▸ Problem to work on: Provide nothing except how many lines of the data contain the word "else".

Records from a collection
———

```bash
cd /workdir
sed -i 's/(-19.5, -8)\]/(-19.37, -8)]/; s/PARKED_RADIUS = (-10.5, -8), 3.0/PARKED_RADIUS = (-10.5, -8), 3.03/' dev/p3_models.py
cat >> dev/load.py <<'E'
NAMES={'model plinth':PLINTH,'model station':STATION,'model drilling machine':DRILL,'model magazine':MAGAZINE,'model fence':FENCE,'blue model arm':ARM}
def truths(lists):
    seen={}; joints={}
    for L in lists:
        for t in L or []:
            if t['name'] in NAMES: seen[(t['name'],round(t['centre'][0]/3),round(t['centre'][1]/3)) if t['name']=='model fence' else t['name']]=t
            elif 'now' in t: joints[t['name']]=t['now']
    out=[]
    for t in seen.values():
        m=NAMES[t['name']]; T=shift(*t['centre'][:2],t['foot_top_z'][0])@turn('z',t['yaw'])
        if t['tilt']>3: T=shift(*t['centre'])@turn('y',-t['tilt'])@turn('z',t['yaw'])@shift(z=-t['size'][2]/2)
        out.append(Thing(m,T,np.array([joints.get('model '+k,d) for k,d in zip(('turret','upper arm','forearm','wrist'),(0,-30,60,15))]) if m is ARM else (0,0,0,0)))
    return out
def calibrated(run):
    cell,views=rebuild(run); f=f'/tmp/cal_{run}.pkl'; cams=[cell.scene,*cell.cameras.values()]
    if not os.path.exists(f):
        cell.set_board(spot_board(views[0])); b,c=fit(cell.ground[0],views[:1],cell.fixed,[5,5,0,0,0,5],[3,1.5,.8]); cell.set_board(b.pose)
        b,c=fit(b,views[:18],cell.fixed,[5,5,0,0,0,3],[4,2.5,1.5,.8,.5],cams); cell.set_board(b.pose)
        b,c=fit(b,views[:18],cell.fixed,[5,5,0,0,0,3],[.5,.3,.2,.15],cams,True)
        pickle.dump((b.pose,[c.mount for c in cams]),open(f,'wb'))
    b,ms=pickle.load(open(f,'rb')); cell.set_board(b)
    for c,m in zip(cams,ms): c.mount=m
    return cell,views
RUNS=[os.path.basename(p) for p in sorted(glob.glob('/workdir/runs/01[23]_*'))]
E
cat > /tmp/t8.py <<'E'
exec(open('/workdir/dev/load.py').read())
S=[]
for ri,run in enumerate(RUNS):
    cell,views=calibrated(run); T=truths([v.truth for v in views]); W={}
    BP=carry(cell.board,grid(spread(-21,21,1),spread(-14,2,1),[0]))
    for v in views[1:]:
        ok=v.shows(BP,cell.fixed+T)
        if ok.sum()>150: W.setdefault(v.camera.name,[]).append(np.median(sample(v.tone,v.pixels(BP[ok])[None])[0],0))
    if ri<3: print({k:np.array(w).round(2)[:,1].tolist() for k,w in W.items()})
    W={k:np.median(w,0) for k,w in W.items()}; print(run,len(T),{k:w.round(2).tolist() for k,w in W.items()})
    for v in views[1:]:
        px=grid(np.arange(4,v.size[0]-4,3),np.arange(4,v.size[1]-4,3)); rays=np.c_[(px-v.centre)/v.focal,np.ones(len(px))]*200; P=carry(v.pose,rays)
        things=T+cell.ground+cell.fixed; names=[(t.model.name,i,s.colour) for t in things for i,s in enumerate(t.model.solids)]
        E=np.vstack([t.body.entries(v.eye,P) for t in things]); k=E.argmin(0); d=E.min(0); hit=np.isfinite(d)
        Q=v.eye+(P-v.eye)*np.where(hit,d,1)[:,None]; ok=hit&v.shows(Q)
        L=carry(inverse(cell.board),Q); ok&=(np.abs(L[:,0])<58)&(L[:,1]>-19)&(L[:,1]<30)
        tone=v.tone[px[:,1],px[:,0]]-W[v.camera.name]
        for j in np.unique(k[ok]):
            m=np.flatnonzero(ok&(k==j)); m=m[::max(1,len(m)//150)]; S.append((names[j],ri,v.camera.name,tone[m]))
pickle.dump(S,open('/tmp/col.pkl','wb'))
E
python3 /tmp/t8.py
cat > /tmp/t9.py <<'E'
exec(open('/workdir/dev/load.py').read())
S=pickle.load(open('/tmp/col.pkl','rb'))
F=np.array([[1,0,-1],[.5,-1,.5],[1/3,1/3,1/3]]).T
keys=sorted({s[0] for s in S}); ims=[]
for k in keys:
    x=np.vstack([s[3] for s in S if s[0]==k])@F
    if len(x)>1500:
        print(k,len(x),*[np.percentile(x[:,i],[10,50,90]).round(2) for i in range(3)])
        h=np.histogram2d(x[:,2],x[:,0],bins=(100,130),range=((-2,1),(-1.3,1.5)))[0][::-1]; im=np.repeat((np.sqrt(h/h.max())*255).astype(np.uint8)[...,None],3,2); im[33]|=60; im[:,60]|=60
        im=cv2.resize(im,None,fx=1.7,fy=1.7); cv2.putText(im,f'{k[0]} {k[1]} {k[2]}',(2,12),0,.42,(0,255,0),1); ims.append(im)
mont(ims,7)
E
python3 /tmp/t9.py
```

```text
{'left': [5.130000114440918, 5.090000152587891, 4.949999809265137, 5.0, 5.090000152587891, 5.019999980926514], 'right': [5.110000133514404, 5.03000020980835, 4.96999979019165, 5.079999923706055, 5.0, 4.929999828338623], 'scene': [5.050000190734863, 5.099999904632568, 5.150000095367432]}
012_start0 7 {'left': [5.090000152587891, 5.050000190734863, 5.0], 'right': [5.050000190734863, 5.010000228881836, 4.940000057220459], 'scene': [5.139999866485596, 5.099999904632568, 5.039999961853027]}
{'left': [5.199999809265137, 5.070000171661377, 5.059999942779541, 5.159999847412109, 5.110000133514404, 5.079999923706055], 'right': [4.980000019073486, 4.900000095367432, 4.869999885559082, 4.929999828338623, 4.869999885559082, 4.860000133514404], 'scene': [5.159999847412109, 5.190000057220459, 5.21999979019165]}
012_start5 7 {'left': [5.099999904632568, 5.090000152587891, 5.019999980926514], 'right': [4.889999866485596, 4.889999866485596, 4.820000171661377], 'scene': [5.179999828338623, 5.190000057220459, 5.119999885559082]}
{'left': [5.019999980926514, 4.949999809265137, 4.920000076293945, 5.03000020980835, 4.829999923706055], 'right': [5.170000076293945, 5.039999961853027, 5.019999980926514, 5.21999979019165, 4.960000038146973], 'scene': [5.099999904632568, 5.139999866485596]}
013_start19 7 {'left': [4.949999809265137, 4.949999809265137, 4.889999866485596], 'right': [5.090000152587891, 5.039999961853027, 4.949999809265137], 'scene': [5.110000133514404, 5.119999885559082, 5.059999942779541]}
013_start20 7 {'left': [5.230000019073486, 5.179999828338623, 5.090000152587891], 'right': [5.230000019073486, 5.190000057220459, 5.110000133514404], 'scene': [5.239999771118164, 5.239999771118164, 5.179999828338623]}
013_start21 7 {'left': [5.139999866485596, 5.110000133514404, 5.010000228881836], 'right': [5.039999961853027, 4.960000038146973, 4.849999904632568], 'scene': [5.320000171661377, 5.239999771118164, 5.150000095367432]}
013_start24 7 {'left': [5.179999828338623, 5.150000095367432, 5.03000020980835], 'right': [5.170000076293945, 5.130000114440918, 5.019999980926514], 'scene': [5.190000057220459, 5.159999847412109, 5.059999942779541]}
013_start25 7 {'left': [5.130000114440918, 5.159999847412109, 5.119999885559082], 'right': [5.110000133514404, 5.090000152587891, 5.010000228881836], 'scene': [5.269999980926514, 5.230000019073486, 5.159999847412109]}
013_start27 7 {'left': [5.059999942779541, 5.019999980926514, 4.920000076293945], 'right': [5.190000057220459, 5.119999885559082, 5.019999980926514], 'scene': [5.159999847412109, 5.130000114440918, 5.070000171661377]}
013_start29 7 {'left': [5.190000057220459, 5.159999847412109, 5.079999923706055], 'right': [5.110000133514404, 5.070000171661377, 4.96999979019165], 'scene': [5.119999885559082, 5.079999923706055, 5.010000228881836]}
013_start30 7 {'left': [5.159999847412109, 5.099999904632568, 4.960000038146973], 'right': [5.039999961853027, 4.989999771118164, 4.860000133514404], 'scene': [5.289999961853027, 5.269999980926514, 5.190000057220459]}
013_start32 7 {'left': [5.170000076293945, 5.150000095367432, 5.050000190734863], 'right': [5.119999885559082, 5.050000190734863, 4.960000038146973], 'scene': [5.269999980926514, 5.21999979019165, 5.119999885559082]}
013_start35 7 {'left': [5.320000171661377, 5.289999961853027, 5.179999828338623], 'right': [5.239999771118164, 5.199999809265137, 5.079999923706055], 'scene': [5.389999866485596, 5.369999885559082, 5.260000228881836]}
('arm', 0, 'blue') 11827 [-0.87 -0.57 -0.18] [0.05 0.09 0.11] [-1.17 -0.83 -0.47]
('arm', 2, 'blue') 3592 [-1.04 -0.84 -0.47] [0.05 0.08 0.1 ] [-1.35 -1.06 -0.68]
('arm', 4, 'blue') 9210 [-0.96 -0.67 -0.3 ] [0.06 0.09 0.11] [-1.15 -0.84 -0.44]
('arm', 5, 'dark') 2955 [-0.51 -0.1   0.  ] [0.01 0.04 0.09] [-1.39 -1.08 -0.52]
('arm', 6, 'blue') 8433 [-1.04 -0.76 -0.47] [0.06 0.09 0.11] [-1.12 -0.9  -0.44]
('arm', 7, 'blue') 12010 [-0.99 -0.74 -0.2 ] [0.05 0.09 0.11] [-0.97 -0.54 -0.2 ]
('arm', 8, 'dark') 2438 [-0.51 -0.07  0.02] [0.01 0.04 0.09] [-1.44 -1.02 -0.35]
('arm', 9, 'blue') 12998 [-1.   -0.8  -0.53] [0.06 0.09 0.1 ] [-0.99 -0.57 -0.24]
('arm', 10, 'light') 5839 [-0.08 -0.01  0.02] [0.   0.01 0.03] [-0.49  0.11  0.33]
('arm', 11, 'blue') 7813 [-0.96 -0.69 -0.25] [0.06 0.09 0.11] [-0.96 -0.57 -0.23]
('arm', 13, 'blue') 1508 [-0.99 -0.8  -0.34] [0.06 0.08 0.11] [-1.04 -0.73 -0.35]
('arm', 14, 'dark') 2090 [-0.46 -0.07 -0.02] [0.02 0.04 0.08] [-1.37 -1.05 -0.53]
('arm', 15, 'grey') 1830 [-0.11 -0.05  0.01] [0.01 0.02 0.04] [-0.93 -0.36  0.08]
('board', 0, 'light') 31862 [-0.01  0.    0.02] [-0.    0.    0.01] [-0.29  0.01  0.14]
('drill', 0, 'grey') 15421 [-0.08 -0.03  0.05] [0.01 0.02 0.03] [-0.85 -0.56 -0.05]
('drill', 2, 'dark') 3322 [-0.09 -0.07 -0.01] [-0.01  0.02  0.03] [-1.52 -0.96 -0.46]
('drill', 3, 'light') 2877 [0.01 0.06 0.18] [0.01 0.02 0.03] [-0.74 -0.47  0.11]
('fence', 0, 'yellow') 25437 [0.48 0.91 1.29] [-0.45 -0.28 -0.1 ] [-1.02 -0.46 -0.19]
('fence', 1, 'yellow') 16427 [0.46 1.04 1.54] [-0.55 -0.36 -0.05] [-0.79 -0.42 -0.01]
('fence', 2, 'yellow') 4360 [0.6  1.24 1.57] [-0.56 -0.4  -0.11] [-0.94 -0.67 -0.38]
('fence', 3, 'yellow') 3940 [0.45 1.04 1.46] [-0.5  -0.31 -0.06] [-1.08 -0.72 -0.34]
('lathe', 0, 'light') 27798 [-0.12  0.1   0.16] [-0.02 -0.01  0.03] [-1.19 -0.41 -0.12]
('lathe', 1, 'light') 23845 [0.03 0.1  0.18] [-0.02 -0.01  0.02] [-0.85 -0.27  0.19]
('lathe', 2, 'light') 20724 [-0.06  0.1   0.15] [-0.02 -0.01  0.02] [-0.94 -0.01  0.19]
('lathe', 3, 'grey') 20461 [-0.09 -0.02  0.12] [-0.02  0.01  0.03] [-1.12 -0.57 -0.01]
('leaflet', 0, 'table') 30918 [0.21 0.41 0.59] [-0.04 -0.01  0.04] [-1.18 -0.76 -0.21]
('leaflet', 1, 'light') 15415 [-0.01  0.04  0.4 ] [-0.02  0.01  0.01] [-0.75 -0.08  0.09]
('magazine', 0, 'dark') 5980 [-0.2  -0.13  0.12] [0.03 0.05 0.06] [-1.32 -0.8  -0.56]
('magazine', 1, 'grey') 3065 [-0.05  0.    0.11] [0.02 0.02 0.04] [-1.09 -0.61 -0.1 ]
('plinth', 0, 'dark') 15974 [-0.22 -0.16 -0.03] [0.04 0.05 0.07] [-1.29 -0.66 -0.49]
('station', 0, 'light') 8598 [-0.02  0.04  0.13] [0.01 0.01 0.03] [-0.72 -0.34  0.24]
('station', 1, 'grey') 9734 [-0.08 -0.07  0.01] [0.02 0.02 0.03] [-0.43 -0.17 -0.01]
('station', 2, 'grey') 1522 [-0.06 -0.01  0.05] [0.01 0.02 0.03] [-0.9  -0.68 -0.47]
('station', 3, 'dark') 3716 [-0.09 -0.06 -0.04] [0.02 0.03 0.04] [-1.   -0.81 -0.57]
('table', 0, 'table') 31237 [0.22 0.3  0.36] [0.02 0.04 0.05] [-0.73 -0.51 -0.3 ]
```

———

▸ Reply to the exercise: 2